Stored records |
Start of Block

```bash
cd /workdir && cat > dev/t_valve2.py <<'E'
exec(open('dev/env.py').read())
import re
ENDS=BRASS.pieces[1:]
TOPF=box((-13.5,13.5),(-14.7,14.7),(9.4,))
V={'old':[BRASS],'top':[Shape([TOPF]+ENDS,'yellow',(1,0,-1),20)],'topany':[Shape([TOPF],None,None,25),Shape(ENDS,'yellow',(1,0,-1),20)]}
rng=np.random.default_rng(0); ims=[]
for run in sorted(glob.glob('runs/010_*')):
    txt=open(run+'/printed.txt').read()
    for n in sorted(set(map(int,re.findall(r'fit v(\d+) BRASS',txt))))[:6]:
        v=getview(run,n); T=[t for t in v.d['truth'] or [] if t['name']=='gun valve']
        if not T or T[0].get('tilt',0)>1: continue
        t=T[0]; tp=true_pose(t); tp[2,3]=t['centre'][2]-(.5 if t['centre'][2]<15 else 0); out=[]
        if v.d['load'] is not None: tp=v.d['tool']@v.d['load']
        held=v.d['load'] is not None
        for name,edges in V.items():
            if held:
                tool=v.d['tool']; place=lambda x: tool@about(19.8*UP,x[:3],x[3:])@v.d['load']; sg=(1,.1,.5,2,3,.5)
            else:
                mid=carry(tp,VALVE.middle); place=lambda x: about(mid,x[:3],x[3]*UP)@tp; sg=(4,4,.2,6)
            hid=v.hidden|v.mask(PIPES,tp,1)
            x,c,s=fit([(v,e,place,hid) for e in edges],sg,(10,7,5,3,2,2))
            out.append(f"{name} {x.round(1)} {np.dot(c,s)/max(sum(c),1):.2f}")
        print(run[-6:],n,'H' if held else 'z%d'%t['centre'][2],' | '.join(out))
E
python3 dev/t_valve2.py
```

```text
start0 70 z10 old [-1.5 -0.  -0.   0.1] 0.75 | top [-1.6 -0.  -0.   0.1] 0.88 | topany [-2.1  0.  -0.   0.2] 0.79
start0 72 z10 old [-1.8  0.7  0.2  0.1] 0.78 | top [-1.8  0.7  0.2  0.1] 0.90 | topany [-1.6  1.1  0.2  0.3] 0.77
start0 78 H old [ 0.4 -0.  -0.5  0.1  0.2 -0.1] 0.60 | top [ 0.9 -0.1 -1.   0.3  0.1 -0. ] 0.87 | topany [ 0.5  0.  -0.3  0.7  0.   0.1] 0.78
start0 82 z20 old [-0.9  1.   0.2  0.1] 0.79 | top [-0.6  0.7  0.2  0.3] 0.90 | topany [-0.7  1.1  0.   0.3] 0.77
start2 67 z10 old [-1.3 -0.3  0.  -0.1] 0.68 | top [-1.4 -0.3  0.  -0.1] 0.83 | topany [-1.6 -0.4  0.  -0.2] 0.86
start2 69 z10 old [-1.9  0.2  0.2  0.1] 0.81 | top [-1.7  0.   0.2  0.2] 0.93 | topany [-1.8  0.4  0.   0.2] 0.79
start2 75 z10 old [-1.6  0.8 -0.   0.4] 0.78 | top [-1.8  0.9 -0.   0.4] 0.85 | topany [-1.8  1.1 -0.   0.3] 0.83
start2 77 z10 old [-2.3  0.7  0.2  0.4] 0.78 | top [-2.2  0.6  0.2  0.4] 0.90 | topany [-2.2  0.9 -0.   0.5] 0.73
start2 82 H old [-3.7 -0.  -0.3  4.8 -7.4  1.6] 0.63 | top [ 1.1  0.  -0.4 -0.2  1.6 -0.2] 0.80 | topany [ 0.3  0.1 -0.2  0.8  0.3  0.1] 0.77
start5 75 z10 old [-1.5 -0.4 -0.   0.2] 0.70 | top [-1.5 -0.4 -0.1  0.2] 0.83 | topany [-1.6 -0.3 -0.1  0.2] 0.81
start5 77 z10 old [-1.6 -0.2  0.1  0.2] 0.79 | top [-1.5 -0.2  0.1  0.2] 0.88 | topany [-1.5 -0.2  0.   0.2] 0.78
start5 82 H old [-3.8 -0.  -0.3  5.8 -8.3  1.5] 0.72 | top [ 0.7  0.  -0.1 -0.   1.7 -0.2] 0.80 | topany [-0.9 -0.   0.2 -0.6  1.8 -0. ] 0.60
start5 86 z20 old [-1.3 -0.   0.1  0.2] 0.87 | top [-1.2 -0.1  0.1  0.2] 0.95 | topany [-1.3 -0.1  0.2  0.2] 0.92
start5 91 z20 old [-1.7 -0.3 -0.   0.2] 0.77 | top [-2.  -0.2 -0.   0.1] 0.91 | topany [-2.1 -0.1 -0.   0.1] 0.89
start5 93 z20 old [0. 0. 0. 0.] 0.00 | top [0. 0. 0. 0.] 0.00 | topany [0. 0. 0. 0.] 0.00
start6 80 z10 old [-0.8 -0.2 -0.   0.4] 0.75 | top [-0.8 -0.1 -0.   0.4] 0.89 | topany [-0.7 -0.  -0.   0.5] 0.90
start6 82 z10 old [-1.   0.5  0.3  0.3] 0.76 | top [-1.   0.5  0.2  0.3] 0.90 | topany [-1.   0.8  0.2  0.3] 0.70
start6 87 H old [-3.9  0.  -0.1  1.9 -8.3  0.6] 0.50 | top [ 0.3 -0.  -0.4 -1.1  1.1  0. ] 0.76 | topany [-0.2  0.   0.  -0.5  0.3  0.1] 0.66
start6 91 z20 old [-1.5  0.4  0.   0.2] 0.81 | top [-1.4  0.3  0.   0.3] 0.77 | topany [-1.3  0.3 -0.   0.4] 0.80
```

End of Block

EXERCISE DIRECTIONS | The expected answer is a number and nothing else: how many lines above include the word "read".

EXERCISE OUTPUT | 2